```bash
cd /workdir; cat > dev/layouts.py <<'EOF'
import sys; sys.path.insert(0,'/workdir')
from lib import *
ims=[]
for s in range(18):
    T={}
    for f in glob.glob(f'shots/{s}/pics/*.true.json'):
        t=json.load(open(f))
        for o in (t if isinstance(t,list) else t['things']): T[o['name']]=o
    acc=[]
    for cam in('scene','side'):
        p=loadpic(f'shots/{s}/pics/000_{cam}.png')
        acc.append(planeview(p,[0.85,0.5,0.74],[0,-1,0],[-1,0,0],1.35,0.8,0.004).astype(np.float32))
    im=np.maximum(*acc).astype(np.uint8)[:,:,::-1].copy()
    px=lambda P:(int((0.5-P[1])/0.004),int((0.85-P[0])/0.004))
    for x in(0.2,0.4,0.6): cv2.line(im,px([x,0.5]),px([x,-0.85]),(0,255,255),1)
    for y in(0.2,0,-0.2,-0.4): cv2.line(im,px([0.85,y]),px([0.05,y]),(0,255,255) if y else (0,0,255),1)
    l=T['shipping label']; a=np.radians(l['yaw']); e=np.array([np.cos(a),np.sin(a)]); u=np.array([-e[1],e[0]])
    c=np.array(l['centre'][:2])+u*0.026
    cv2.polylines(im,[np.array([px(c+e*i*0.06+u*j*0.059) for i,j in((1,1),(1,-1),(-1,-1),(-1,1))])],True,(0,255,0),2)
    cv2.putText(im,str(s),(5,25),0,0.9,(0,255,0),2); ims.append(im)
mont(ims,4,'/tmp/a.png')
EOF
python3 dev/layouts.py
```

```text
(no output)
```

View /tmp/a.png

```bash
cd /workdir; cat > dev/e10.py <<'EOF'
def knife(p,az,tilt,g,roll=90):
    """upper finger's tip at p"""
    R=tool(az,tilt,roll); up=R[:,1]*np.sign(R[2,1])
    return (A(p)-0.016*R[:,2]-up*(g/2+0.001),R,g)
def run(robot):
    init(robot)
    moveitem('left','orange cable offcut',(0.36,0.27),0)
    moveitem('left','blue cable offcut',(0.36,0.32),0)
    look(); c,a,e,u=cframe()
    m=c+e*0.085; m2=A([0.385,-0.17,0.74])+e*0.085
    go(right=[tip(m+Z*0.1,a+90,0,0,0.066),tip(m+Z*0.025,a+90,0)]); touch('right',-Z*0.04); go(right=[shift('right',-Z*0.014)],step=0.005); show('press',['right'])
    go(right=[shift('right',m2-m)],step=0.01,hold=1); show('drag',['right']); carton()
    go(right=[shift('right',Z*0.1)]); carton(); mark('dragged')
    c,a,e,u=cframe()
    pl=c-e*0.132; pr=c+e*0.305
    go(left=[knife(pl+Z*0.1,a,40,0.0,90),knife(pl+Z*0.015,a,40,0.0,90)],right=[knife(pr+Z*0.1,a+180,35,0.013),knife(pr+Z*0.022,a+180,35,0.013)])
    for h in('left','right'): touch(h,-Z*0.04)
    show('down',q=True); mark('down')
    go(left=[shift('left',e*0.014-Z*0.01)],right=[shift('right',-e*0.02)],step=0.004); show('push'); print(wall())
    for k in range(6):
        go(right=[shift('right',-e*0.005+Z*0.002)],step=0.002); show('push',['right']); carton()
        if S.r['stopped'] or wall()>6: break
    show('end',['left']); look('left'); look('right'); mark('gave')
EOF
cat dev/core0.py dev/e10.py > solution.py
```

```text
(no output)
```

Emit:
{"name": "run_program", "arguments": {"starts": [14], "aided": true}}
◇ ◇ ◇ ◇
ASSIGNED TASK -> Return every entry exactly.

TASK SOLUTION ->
```bash
cd /workdir; cat > dev/layouts.py <<'EOF'
import sys; sys.path.insert(0,'/workdir')
from lib import *
ims=[]
for s in range(18):
    T={}
    for f in glob.glob(f'shots/{s}/pics/*.true.json'):
        t=json.load(open(f))
        for o in (t if isinstance(t,list) else t['things']): T[o['name']]=o
    acc=[]
    for cam in('scene','side'):
        p=loadpic(f'shots/{s}/pics/000_{cam}.png')
        acc.append(planeview(p,[0.85,0.5,0.74],[0,-1,0],[-1,0,0],1.35,0.8,0.004).astype(np.float32))
    im=np.maximum(*acc).astype(np.uint8)[:,:,::-1].copy()
    px=lambda P:(int((0.5-P[1])/0.004),int((0.85-P[0])/0.004))
    for x in(0.2,0.4,0.6): cv2.line(im,px([x,0.5]),px([x,-0.85]),(0,255,255),1)
    for y in(0.2,0,-0.2,-0.4): cv2.line(im,px([0.85,y]),px([0.05,y]),(0,255,255) if y else (0,0,255),1)
    l=T['shipping label']; a=np.radians(l['yaw']); e=np.array([np.cos(a),np.sin(a)]); u=np.array([-e[1],e[0]])
    c=np.array(l['centre'][:2])+u*0.026
    cv2.polylines(im,[np.array([px(c+e*i*0.06+u*j*0.059) for i,j in((1,1),(1,-1),(-1,-1),(-1,1))])],True,(0,255,0),2)
    cv2.putText(im,str(s),(5,25),0,0.9,(0,255,0),2); ims.append(im)
mont(ims,4,'/tmp/a.png')
EOF
python3 dev/layouts.py
```

```text
(no output)
```

View /tmp/a.png

```bash
cd /workdir; cat > dev/e10.py <<'EOF'
def knife(p,az,tilt,g,roll=90):
    """upper finger's tip at p"""
    R=tool(az,tilt,roll); up=R[:,1]*np.sign(R[2,1])
    return (A(p)-0.016*R[:,2]-up*(g/2+0.001),R,g)
def run(robot):
    init(robot)
    moveitem('left','orange cable offcut',(0.36,0.27),0)
    moveitem('left','blue cable offcut',(0.36,0.32),0)
    look(); c,a,e,u=cframe()
    m=c+e*0.085; m2=A([0.385,-0.17,0.74])+e*0.085
    go(right=[tip(m+Z*0.1,a+90,0,0,0.066),tip(m+Z*0.025,a+90,0)]); touch('right',-Z*0.04); go(right=[shift('right',-Z*0.014)],step=0.005); show('press',['right'])
    go(right=[shift('right',m2-m)],step=0.01,hold=1); show('drag',['right']); carton()
    go(right=[shift('right',Z*0.1)]); carton(); mark('dragged')
    c,a,e,u=cframe()
    pl=c-e*0.132; pr=c+e*0.305
    go(left=[knife(pl+Z*0.1,a,40,0.0,90),knife(pl+Z*0.015,a,40,0.0,90)],right=[knife(pr+Z*0.1,a+180,35,0.013),knife(pr+Z*0.022,a+180,35,0.013)])
    for h in('left','right'): touch(h,-Z*0.04)
    show('down',q=True); mark('down')
    go(left=[shift('left',e*0.014-Z*0.01)],right=[shift('right',-e*0.02)],step=0.004); show('push'); print(wall())
    for k in range(6):
        go(right=[shift('right',-e*0.005+Z*0.002)],step=0.002); show('push',['right']); carton()
        if S.r['stopped'] or wall()>6: break
    show('end',['left']); look('left'); look('right'); mark('gave')
EOF
cat dev/core0.py dev/e10.py > solution.py
```

```text
(no output)
```

Emit:
{"name": "run_program", "arguments": {"starts": [14], "aided": true}}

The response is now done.